Galley. a trade union called the "Nocads" (National Association of Colliery Overmen and Deputies and Shotfirers) was the form of mediation available to employees should any dispute arise, in particular on working hours and wages. In the case of Foley v. Classique Coaches the agreement had been in process for three years until the defendants tried to repudiate the agreement without going through arbitration to sort the matter out. They then broke this agreement and were taken to court. In National Coal Board v.

Galley, the defendant had worked under the agreement for four years and then tried to repudiate it, and not turn up for the over time required of him in the agreement, he therefore broke the agreement and was taken to court. The defendants agreement to work over time was made by the trade union and therefore he should have sought a remedy through the trade union rather than repudiating the contract and therefore in turn breaking its terms and conditions. v. In the case of Esso Petroleum v. Harper's Garage, there are two garages referred to; one agreement was made for twenty-one years, and the other for four years and five months.

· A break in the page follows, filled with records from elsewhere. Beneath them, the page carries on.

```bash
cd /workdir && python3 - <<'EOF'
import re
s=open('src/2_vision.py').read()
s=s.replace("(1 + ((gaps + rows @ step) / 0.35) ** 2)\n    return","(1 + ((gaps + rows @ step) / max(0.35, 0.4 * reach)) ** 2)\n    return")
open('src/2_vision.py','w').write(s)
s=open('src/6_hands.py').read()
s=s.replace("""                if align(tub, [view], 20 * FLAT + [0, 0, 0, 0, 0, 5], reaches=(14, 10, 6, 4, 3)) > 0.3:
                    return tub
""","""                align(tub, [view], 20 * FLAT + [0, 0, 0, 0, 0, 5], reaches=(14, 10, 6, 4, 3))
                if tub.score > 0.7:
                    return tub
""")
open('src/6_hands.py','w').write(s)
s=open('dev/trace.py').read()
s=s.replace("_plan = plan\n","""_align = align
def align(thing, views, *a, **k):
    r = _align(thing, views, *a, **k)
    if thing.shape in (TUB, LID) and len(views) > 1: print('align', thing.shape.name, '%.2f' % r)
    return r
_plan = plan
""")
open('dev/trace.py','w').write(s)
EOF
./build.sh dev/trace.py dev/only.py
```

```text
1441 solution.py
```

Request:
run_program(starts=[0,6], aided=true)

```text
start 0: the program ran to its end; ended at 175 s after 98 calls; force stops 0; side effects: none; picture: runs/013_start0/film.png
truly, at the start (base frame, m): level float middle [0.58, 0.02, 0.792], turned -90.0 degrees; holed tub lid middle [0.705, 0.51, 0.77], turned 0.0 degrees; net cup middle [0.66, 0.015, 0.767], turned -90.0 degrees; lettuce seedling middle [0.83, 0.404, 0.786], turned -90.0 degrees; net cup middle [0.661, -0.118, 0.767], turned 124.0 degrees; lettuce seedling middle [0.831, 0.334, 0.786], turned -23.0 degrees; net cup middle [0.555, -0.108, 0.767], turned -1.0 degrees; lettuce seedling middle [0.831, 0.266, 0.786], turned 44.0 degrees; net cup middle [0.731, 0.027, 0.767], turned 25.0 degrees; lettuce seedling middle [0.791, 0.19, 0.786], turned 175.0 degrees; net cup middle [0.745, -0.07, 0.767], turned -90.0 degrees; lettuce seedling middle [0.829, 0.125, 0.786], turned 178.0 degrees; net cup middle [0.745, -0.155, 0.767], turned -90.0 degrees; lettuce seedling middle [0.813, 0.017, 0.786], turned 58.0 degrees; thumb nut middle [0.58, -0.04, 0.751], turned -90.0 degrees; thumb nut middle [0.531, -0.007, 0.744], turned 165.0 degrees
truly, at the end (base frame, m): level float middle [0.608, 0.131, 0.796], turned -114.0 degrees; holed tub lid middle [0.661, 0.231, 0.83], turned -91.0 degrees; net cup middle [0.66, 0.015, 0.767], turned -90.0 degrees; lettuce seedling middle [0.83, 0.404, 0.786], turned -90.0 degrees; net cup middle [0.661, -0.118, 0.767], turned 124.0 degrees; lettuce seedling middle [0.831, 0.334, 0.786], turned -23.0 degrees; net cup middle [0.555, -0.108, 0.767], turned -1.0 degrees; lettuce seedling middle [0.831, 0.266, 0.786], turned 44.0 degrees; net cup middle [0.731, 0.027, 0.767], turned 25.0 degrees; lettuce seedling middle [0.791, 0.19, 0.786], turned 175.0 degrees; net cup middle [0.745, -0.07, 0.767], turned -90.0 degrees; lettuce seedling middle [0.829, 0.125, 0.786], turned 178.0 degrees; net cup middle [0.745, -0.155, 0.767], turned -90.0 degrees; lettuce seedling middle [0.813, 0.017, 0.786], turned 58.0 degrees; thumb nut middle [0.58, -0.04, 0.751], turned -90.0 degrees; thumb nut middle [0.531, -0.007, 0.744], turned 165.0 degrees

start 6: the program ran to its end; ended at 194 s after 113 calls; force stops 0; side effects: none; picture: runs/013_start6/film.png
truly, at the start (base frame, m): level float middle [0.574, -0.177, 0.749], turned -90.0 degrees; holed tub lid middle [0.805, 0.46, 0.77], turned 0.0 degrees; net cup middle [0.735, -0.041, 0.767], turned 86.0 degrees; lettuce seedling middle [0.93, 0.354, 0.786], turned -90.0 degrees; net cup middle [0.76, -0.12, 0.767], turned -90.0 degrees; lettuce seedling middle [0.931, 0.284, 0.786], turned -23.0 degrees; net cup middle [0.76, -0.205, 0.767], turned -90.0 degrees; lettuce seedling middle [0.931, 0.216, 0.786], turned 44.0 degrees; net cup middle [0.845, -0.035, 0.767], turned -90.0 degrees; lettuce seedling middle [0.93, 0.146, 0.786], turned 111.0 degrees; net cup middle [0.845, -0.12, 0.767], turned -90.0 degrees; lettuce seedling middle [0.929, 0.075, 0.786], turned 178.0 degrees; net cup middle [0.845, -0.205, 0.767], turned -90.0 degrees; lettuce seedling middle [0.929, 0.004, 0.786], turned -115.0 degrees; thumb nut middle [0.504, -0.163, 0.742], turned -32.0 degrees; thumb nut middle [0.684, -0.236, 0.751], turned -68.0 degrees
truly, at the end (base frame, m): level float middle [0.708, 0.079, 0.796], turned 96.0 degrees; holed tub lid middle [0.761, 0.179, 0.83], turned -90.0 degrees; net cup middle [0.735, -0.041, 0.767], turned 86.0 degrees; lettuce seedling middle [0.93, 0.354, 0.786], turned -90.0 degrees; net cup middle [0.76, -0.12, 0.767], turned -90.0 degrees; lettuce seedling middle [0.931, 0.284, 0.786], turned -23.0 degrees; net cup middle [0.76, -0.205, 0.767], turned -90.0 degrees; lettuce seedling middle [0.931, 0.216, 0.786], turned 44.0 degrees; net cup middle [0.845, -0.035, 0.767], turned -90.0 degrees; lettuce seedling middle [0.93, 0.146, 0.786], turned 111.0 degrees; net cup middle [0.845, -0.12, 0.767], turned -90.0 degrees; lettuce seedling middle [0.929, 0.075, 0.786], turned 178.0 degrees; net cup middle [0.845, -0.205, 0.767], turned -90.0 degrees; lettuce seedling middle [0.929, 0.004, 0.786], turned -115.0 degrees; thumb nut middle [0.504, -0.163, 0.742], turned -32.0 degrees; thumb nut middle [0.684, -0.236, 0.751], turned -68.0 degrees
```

The defendant had argued that the contract was an unreasonable and unnecessary restraint of their trade, it was said that there was an "undue" restraint of trade. The agreement made for twenty-one years was considered to be an unreasonable restraint of trade and therefore the contract was rendered as void. Foley v. Classigue Coaches was referred to as the case where the contract was considered as only an "agreement to agree". SCRUTTON, L. J. , dealt with the matter of trade briefly saying that it was indefensible.

The reasons given in this case were not applicable to Mr Megarry's proposition, despite the agreement being applicable to all petrol required by the defendants for their business being run on a particular piece of land. vi. King's motors (Oxford) Ltd. v. Lax and another, was a case of a filling station on lease to the plaintiffs, where an agreement was to be made later on the rent to be paid on the premises. The defendants gave notice to the plaintiffs to the termination of the contract when the defendants tried to exercise the option.

The plaintiffs argued that this option was null and void. It was held that due to the absence of arbitration clause or some prior agreement, supplementing the initial agreement that fixed the rent to be paid, the option was void and could not be enforced. The case was appealed and Foley v. Classique Coaches was used in the argument. The argument was that as in the case of Foley v. Classique Coaches a term of reasonable price and reasonable quality was implied by the courts, and if any dispute arose it should be dealt with through arbitration.

There is only one clause on arbitration in the case being argued which only referred to the premises catching fire. 1 Considered that where a detail had to be agreed upon there was no agreement until that detail was agreed. 2 Was decided on the case of May and Butcher, Ltd. V. R. Considered that where a detail had to be agreed upon there was no agreement until that detail was agreed. 3 Repudiation of contract relieves other party from performance of any conditions precedent. 4 Arbitration should take place if both parties can agree no price.